Taher Nassar, Serge Yarovoi, Rami Abu Fanne, SA'Ed Akkawi, Mahmud Jammal, Timothy Craig Allen, Steven Idell, Douglas B. Cines, Abd Al Roof Higazi

Research output: Contribution to journalArticlepeer-review

24 Scopus citations


Reactive airway disease is mediated by smooth muscle contraction initiated through several agonist-dependent pathways. Activation of type 1 N-methyl-D-aspartate receptors (NMDA-R1s) by plasminogen activators (PAs) has been linked to control of vascular tone, but their effect on airway smooth muscle contractility has not previously been studied to our knowledge. We observed that NMDA-R1s are expressed by human airway smooth muscle cells and constitutively inhibit the contraction of isolated rat tracheal rings in response to acetylcholine (Ach). Both tissue-type PA (tPA) and urokinase-type PA (uPA) bind to NMDA-R1 and reverse this effect, thereby enhancing Ach-induced tracheal contractility.

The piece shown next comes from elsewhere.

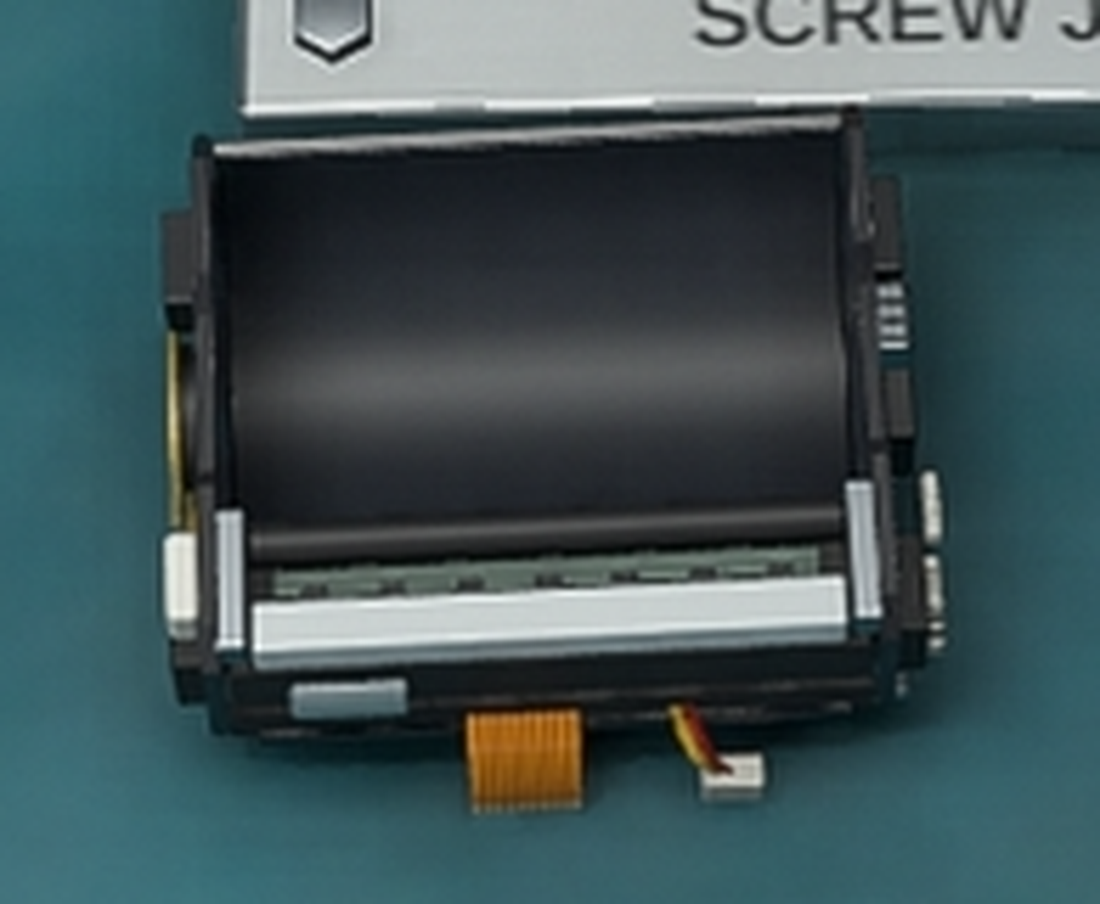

Tracheal contractility initiated by Ach is reduced in rings isolated from tPA-/- and uPA-/- mice compared with their wild-type counterparts. The procontractile effect of uPA or tPA was mimicked and augmented by the nitric oxide synthase inhibitor, L-NAME. uPA and tPA further enhanced the contractility of rings denuded of epithelium, an effect that was inhibited by the NMDA-R antagonist, MK-801. Binding of PAs to NMDA-R1 and the subsequent activation of the receptor were inhibited by PA inhibitor type 1, by a PA inhibitor type 1-derived hexapeptide that recognizes the tPA and uPA docking domains, as well as by specific mutations within the docking site of tPA. These studies identify involvement of PAs and NMDA-R1 in airway contractility, and define new loci that could lead to the development of novel interventions for reactive airway disease.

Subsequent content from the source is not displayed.